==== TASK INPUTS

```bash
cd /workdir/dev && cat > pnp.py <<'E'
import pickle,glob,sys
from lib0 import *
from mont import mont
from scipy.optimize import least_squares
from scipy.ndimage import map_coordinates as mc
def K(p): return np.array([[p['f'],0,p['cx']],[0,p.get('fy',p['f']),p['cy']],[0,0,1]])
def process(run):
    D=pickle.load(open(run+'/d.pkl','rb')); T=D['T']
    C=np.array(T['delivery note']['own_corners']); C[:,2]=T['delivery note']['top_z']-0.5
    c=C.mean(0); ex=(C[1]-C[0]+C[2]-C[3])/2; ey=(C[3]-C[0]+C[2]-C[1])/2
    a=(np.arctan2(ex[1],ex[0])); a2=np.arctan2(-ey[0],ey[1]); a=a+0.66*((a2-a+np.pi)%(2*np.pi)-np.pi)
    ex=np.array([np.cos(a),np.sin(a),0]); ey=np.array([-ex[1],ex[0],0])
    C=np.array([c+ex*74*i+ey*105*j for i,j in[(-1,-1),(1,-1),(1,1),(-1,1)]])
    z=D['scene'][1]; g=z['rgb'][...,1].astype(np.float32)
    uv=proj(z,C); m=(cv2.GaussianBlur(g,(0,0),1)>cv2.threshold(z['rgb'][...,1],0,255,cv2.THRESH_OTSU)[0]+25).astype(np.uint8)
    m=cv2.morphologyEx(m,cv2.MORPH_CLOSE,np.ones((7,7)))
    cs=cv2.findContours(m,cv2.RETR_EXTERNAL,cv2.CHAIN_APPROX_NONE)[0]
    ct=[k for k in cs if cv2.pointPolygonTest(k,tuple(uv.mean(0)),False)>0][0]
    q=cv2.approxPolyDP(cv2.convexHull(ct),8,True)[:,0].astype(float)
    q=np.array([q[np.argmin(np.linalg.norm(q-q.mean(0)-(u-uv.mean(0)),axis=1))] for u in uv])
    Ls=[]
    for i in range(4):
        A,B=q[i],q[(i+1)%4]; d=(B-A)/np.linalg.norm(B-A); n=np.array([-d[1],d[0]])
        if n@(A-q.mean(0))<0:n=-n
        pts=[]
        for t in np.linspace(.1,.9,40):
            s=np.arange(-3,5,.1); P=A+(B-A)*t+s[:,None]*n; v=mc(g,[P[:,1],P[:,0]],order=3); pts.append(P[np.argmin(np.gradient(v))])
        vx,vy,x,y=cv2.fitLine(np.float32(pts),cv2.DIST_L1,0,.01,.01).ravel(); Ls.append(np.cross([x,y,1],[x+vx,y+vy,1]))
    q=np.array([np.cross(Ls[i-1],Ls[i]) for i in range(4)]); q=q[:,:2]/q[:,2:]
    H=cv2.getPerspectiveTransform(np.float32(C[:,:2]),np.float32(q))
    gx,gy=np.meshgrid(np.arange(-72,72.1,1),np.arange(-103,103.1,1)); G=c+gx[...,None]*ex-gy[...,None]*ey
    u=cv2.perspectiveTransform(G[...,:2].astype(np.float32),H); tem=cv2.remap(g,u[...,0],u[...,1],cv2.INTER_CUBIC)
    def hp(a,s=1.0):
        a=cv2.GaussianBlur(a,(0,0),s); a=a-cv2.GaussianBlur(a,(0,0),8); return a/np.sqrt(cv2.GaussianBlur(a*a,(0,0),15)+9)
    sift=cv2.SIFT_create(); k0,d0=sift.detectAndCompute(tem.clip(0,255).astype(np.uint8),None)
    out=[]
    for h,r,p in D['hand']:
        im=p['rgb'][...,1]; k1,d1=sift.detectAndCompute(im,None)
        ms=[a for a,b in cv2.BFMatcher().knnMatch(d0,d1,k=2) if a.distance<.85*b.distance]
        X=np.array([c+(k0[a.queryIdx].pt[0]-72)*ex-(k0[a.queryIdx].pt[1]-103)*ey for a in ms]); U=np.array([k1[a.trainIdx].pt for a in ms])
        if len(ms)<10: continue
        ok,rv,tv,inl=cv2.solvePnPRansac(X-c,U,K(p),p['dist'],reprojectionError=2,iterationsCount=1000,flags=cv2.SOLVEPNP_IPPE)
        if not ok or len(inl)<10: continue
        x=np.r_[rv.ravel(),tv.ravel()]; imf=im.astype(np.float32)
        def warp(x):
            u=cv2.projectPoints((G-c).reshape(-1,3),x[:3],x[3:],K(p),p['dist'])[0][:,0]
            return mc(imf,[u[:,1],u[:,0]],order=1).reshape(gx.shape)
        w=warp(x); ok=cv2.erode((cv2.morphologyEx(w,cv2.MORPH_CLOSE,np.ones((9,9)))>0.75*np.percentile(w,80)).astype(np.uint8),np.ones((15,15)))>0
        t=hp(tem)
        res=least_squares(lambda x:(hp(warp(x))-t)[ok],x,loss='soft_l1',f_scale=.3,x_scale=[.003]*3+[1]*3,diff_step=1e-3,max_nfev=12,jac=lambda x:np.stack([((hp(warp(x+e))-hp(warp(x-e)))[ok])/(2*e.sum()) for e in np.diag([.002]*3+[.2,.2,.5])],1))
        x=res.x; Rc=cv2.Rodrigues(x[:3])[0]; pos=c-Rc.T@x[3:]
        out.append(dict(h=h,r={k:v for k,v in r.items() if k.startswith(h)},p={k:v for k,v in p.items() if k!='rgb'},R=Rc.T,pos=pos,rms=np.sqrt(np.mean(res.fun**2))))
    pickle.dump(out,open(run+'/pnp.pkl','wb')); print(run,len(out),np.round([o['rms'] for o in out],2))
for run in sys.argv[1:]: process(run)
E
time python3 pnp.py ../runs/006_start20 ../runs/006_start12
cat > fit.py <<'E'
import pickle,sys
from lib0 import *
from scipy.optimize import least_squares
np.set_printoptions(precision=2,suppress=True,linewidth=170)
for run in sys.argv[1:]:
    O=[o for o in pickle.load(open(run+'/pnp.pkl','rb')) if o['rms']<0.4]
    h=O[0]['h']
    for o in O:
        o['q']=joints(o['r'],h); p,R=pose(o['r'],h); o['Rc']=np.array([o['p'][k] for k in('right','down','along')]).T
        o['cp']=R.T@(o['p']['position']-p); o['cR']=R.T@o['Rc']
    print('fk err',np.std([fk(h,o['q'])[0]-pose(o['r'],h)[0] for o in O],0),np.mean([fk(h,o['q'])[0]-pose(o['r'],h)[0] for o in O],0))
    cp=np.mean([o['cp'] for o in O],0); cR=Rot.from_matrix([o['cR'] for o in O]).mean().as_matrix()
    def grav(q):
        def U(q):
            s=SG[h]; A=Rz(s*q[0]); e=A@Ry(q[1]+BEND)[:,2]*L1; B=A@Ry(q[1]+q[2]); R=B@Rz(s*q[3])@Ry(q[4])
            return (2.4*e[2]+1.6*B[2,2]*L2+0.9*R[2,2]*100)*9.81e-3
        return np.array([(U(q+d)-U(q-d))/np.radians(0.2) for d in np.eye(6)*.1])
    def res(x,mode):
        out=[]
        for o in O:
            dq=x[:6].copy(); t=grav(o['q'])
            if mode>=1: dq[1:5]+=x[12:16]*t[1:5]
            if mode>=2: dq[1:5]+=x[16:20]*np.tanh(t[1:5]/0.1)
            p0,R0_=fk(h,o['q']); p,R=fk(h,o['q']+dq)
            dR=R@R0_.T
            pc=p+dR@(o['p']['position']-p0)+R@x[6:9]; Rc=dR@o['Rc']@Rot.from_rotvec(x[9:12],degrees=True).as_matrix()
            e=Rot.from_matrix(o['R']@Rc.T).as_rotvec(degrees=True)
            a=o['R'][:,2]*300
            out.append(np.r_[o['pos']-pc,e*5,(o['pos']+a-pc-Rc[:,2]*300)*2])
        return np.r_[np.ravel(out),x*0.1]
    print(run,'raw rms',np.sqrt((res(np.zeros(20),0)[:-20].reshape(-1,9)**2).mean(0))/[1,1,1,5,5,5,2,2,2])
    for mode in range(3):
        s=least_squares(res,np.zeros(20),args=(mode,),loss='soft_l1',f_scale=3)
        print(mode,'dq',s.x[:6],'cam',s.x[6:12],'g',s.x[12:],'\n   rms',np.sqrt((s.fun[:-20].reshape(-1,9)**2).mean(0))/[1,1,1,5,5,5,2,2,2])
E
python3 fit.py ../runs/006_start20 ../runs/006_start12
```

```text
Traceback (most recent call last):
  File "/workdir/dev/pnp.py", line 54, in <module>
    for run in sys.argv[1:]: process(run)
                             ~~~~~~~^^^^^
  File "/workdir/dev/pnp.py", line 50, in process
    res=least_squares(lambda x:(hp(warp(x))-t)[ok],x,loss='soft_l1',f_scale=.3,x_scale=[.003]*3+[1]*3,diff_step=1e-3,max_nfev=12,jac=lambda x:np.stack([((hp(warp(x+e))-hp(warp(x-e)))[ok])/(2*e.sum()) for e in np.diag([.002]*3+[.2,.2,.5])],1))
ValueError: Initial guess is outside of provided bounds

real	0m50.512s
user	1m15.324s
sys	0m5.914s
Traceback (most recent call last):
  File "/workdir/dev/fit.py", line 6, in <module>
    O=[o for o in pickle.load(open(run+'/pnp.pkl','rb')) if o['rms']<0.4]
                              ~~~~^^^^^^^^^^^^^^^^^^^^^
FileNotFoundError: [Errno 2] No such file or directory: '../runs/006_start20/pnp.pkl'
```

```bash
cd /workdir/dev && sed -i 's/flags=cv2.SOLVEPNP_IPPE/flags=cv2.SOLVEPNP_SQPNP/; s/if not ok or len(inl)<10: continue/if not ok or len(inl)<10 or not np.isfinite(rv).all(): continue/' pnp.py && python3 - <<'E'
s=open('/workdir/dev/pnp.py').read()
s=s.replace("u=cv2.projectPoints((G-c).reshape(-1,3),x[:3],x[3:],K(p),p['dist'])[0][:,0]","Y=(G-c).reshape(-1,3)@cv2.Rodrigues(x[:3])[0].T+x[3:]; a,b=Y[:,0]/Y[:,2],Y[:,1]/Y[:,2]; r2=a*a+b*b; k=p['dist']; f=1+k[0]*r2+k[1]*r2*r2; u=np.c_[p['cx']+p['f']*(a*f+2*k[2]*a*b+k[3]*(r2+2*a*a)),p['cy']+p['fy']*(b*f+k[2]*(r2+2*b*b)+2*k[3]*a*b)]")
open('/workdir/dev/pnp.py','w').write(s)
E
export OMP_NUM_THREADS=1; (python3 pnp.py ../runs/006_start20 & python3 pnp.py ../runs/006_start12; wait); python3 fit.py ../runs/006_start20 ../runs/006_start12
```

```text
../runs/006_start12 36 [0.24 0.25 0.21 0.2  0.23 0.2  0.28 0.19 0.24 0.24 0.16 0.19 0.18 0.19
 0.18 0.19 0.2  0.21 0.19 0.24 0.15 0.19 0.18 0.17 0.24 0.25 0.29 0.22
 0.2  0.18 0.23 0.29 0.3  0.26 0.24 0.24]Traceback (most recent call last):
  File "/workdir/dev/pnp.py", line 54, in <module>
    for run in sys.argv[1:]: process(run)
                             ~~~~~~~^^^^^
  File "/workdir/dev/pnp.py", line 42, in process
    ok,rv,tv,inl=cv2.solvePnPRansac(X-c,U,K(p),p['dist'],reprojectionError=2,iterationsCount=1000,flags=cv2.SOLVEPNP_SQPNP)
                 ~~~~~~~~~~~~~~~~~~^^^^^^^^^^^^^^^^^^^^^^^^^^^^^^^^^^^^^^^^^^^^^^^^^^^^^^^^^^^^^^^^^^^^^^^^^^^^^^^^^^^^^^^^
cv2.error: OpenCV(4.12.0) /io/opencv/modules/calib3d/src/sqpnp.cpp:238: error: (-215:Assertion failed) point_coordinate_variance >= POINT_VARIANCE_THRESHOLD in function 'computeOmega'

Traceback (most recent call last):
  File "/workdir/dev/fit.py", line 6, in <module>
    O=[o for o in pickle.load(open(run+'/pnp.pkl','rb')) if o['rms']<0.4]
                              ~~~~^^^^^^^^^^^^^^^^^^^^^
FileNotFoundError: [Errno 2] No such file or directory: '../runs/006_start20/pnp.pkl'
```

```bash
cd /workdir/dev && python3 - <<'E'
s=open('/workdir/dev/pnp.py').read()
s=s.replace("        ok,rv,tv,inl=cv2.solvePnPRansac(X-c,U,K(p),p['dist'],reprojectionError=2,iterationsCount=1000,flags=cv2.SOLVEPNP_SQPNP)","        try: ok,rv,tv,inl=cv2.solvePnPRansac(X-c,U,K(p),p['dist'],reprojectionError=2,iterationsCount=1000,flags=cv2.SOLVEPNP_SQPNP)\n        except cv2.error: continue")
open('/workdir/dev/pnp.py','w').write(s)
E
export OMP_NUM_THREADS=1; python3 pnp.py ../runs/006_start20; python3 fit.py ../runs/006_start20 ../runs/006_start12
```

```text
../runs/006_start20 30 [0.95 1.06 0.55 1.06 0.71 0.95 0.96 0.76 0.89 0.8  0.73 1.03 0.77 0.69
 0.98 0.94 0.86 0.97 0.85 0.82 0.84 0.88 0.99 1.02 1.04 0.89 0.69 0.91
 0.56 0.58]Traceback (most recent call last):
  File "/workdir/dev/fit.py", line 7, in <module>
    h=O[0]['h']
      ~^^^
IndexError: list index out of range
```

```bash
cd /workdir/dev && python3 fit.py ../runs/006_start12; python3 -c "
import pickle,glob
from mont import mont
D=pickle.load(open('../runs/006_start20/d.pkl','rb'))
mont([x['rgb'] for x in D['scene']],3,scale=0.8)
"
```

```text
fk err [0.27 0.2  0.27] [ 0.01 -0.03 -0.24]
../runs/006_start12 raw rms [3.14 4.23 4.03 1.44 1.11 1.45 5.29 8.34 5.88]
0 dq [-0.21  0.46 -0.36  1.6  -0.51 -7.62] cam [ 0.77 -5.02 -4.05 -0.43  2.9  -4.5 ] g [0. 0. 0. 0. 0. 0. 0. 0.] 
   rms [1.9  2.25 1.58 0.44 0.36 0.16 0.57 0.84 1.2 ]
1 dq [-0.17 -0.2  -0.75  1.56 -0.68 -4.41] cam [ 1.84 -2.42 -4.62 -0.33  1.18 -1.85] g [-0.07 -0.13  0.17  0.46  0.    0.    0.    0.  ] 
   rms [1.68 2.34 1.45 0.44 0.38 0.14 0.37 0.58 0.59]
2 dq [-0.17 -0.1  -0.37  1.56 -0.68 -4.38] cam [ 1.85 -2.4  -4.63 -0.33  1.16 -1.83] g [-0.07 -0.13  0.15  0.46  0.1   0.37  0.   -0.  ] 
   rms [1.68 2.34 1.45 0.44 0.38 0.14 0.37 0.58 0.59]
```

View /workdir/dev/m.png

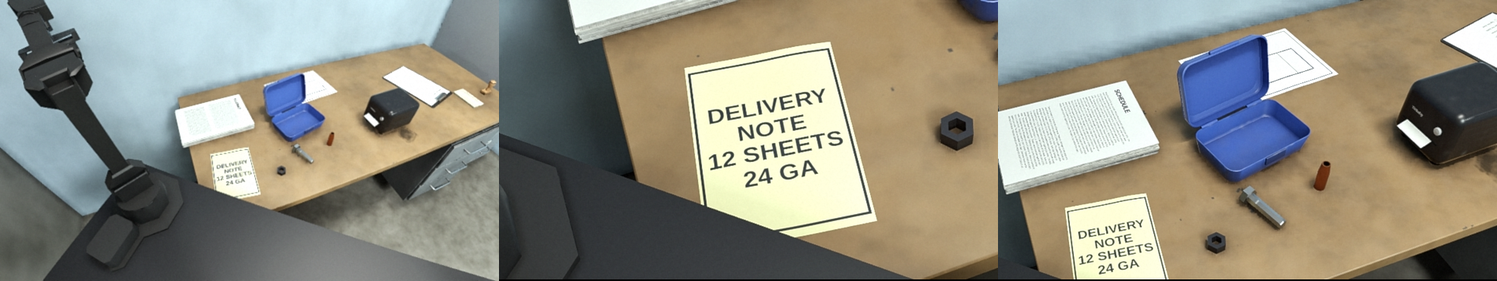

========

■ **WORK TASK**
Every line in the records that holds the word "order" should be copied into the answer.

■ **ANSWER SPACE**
            s=np.arange(-3,5,.1); P=A+(B-A)*t+s[:,None]*n; v=mc(g,[P[:,1],P[:,0]],order=3); pts.append(P[np.argmin(np.gradient(v))])
            return mc(imf,[u[:,1],u[:,0]],order=1).reshape(gx.shape)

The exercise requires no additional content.